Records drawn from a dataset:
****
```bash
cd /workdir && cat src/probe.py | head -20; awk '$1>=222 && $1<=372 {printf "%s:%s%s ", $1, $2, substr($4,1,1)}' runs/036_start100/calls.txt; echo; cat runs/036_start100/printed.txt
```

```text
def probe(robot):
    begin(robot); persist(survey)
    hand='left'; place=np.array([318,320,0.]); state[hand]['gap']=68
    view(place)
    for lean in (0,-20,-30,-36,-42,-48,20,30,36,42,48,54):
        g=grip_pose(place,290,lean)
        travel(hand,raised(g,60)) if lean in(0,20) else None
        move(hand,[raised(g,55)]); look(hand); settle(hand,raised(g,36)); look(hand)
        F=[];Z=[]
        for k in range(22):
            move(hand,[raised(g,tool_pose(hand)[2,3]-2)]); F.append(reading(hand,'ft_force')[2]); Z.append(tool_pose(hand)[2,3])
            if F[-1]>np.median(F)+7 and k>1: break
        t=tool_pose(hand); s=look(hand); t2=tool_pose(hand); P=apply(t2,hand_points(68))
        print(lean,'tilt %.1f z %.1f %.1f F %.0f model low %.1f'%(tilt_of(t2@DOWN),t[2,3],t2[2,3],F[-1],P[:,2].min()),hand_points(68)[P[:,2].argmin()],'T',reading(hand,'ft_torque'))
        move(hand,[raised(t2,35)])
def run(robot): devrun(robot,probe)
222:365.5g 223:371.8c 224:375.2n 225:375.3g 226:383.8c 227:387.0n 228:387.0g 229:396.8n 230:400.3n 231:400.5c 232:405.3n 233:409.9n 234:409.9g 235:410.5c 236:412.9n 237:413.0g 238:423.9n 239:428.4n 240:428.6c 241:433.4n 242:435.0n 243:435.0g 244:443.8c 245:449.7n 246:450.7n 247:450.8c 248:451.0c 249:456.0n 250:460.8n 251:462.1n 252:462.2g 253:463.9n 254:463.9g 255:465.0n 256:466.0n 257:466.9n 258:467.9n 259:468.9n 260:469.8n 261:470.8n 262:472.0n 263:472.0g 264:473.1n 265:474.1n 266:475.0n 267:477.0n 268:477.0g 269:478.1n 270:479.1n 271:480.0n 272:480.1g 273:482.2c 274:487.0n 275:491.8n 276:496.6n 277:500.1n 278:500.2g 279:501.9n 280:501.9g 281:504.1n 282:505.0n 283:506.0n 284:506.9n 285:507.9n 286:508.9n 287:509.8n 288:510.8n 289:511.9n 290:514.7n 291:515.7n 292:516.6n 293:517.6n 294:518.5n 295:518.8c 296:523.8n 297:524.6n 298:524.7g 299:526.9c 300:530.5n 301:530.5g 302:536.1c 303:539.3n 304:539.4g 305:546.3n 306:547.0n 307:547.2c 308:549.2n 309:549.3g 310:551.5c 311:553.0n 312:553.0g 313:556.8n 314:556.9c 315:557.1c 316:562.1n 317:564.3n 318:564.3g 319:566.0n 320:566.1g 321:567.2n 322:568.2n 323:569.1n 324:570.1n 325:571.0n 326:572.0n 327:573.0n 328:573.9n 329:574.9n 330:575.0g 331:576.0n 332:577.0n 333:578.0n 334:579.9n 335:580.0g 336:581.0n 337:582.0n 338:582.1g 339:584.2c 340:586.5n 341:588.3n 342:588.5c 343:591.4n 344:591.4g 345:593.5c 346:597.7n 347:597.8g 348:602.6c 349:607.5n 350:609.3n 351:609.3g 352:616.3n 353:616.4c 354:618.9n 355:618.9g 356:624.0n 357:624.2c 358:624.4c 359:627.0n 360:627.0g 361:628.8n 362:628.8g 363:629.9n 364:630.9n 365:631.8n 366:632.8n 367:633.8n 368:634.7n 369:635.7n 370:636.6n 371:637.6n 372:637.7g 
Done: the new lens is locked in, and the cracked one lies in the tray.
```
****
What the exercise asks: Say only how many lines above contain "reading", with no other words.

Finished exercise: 2